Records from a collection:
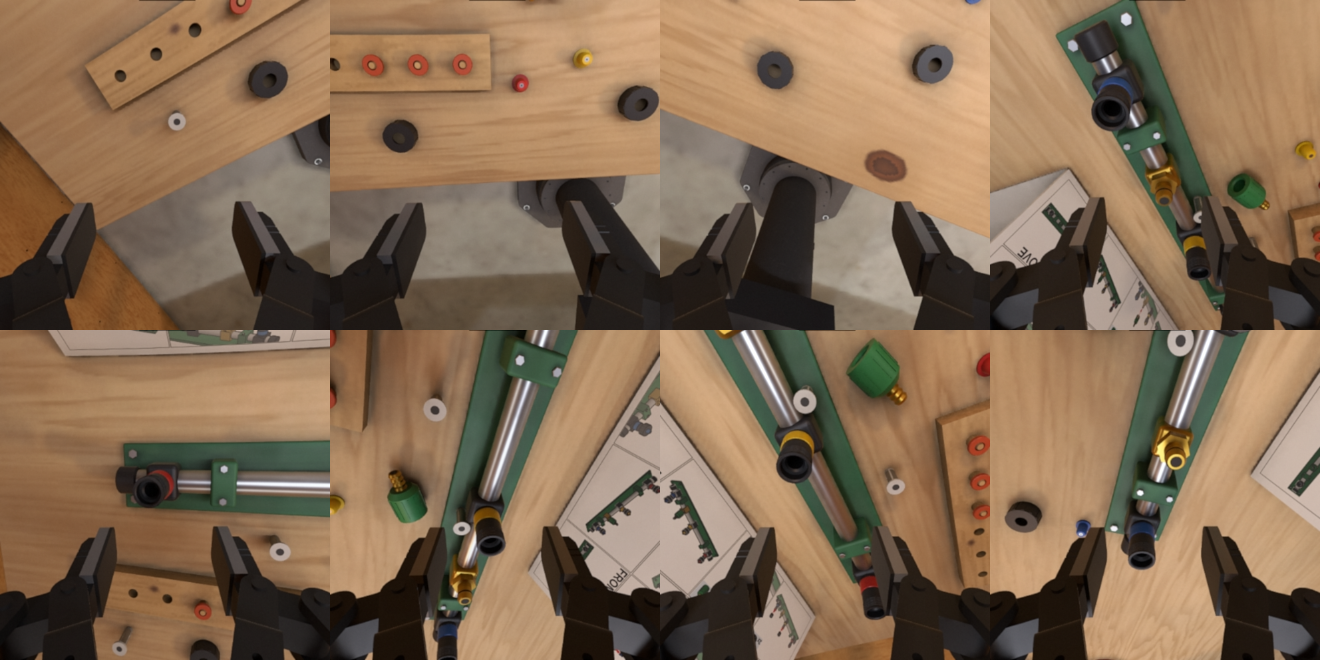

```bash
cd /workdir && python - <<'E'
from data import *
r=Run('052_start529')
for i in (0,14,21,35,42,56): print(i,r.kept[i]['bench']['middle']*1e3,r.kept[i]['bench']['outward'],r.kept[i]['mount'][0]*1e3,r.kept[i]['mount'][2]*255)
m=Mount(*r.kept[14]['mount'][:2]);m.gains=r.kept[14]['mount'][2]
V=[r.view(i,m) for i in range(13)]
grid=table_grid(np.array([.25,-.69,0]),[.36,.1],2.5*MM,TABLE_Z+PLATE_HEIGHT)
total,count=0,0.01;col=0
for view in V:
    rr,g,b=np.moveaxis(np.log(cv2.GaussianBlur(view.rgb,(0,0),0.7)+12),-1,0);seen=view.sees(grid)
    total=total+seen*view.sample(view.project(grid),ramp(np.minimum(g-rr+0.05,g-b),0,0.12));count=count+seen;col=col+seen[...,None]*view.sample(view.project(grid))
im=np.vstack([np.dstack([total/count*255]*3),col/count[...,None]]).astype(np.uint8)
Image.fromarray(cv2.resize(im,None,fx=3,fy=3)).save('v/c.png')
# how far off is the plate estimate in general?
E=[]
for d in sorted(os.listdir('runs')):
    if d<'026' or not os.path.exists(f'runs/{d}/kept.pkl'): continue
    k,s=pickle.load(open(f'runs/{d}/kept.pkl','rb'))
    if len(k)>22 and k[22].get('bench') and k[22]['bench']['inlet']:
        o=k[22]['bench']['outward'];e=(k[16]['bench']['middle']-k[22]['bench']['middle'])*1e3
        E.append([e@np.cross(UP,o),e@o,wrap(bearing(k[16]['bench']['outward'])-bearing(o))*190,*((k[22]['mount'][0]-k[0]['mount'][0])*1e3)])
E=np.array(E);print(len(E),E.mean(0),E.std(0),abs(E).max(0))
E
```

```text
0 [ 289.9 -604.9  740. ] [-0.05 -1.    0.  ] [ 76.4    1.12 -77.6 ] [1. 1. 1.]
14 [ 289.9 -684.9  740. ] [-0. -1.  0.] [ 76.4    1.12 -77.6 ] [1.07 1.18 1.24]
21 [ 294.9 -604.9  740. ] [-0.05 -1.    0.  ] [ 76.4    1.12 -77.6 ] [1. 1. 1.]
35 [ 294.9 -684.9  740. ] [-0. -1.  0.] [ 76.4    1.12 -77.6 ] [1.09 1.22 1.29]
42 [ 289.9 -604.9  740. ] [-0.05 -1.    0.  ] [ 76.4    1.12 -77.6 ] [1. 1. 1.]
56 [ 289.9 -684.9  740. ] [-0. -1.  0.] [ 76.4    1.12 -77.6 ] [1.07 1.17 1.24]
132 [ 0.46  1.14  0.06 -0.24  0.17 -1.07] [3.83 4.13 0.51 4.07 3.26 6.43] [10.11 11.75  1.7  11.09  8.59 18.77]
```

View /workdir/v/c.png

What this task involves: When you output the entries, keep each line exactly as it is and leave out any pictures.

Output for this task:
```bash
cd /workdir && python - <<'E'
from data import *
r=Run('052_start529')
for i in (0,14,21,35,42,56): print(i,r.kept[i]['bench']['middle']*1e3,r.kept[i]['bench']['outward'],r.kept[i]['mount'][0]*1e3,r.kept[i]['mount'][2]*255)
m=Mount(*r.kept[14]['mount'][:2]);m.gains=r.kept[14]['mount'][2]
V=[r.view(i,m) for i in range(13)]
grid=table_grid(np.array([.25,-.69,0]),[.36,.1],2.5*MM,TABLE_Z+PLATE_HEIGHT)
total,count=0,0.01;col=0
for view in V:
    rr,g,b=np.moveaxis(np.log(cv2.GaussianBlur(view.rgb,(0,0),0.7)+12),-1,0);seen=view.sees(grid)
    total=total+seen*view.sample(view.project(grid),ramp(np.minimum(g-rr+0.05,g-b),0,0.12));count=count+seen;col=col+seen[...,None]*view.sample(view.project(grid))
im=np.vstack([np.dstack([total/count*255]*3),col/count[...,None]]).astype(np.uint8)
Image.fromarray(cv2.resize(im,None,fx=3,fy=3)).save('v/c.png')
# how far off is the plate estimate in general?
E=[]
for d in sorted(os.listdir('runs')):
    if d<'026' or not os.path.exists(f'runs/{d}/kept.pkl'): continue
    k,s=pickle.load(open(f'runs/{d}/kept.pkl','rb'))
    if len(k)>22 and k[22].get('bench') and k[22]['bench']['inlet']:
        o=k[22]['bench']['outward'];e=(k[16]['bench']['middle']-k[22]['bench']['middle'])*1e3
        E.append([e@np.cross(UP,o),e@o,wrap(bearing(k[16]['bench']['outward'])-bearing(o))*190,*((k[22]['mount'][0]-k[0]['mount'][0])*1e3)])
E=np.array(E);print(len(E),E.mean(0),E.std(0),abs(E).max(0))
E
```

```text
0 [ 289.9 -604.9  740. ] [-0.05 -1.    0.  ] [ 76.4    1.12 -77.6 ] [1. 1. 1.]
14 [ 289.9 -684.9  740. ] [-0. -1.  0.] [ 76.4    1.12 -77.6 ] [1.07 1.18 1.24]
21 [ 294.9 -604.9  740. ] [-0.05 -1.    0.  ] [ 76.4    1.12 -77.6 ] [1. 1. 1.]
35 [ 294.9 -684.9  740. ] [-0. -1.  0.] [ 76.4    1.12 -77.6 ] [1.09 1.22 1.29]
42 [ 289.9 -604.9  740. ] [-0.05 -1.    0.  ] [ 76.4    1.12 -77.6 ] [1. 1. 1.]
56 [ 289.9 -684.9  740. ] [-0. -1.  0.] [ 76.4    1.12 -77.6 ] [1.07 1.17 1.24]
132 [ 0.46  1.14  0.06 -0.24  0.17 -1.07] [3.83 4.13 0.51 4.07 3.26 6.43] [10.11 11.75  1.7  11.09  8.59 18.77]
```

View /workdir/v/c.png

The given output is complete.